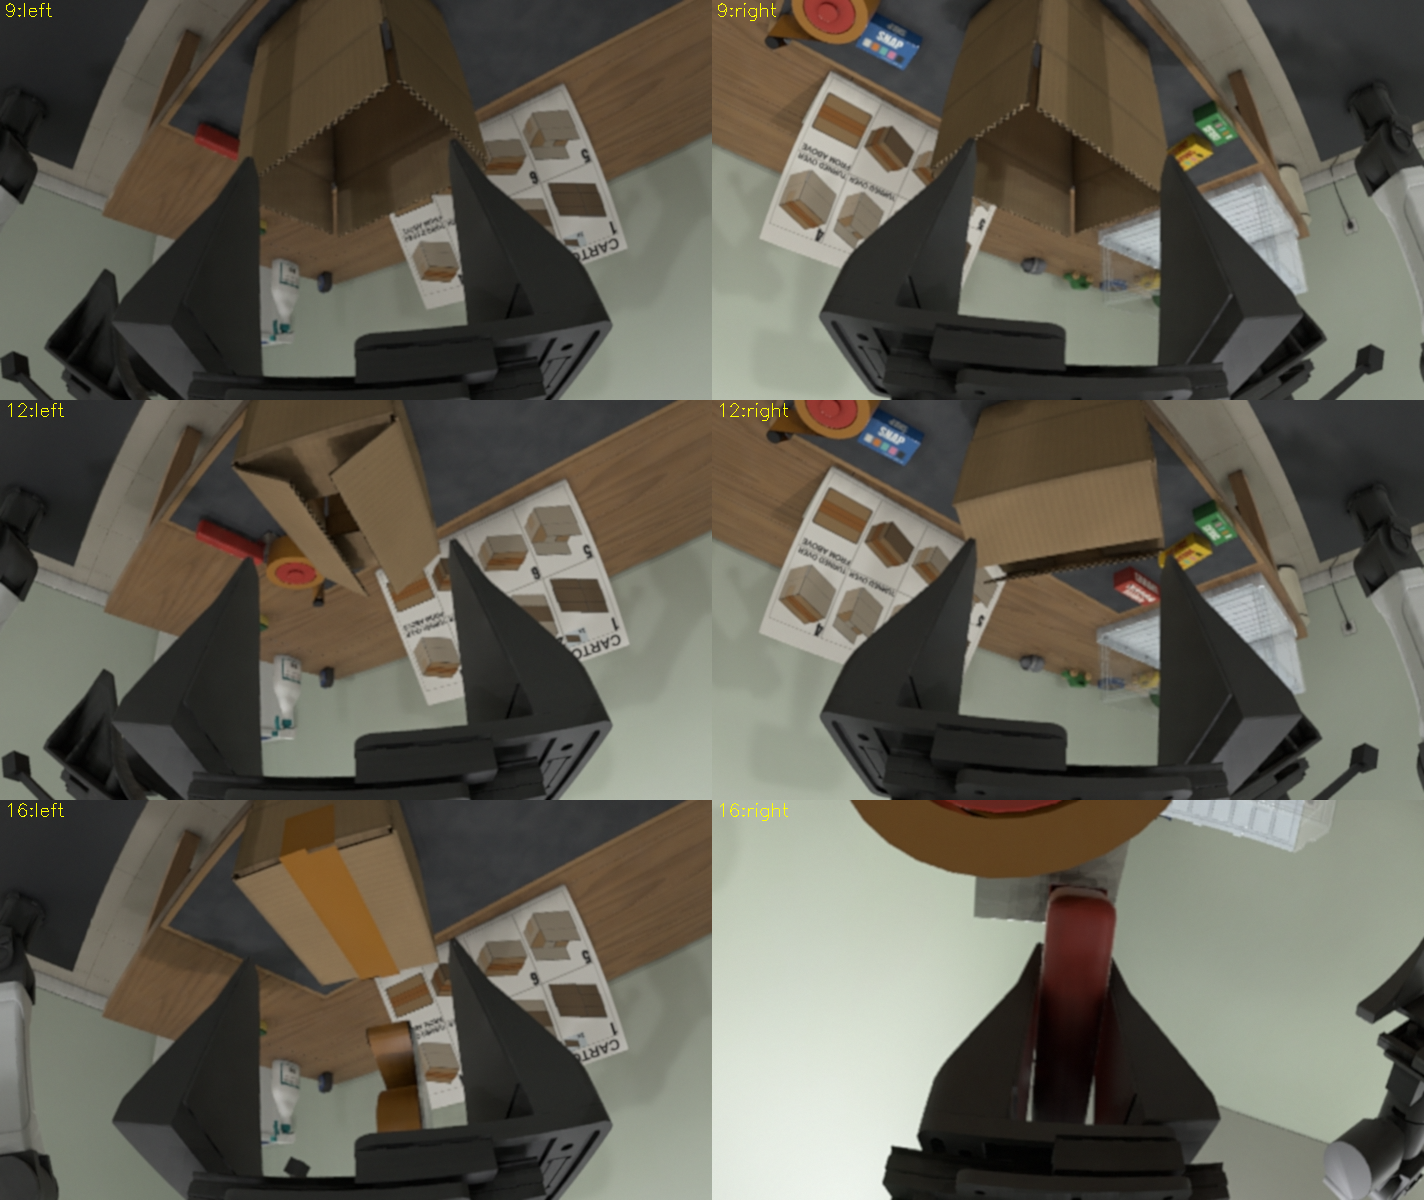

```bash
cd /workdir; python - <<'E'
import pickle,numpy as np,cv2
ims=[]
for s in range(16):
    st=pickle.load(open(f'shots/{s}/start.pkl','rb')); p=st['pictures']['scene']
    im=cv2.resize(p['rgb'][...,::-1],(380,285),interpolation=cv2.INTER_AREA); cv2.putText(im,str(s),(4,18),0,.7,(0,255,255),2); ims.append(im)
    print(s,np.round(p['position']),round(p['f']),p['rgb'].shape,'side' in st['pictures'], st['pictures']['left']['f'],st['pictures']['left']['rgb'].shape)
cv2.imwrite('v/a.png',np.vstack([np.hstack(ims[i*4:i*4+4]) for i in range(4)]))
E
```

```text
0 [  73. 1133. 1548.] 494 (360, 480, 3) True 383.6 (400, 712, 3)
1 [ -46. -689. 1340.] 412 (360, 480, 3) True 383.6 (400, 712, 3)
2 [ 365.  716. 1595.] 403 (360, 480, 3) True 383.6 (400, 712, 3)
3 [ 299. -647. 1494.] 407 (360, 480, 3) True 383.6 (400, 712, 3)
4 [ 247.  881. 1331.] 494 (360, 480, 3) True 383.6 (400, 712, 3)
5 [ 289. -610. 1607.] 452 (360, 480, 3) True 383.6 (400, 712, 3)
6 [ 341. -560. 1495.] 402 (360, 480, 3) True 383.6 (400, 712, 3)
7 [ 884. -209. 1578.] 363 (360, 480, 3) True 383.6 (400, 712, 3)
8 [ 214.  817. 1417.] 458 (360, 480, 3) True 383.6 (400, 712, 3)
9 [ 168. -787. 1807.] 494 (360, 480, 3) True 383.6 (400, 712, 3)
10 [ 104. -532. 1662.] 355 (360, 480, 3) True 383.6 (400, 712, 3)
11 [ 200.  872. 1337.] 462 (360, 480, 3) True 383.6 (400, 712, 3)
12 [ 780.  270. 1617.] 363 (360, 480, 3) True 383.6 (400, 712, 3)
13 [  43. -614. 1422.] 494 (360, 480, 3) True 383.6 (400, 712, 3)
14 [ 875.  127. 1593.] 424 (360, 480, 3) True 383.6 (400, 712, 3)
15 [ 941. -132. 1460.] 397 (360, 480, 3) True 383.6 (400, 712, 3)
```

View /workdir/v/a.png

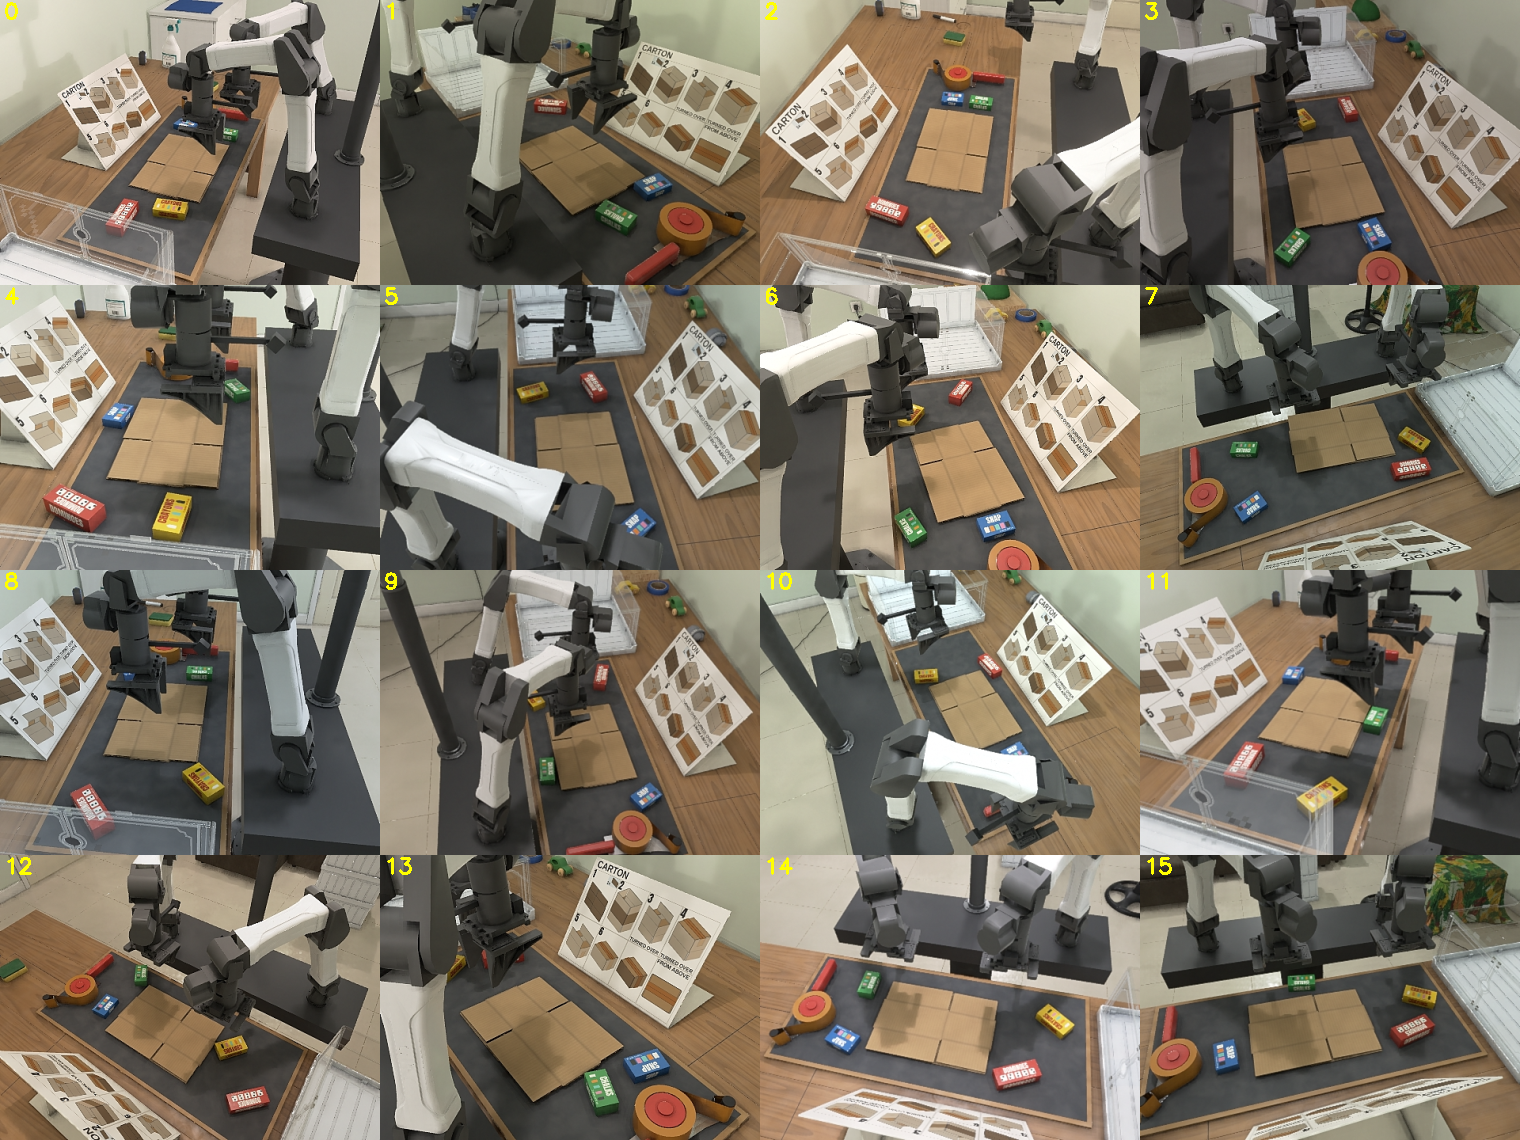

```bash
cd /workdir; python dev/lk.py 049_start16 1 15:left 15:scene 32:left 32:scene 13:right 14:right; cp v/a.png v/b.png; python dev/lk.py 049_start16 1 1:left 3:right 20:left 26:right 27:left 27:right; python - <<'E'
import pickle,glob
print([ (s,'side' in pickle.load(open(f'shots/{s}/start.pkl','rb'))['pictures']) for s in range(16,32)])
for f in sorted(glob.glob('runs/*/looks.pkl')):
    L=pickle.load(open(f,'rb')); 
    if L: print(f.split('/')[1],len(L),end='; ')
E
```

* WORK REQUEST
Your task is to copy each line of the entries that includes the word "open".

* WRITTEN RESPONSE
    st=pickle.load(open(f'shots/{s}/start.pkl','rb')); p=st['pictures']['scene']
print([ (s,'side' in pickle.load(open(f'shots/{s}/start.pkl','rb'))['pictures']) for s in range(16,32)])
    L=pickle.load(open(f,'rb')); 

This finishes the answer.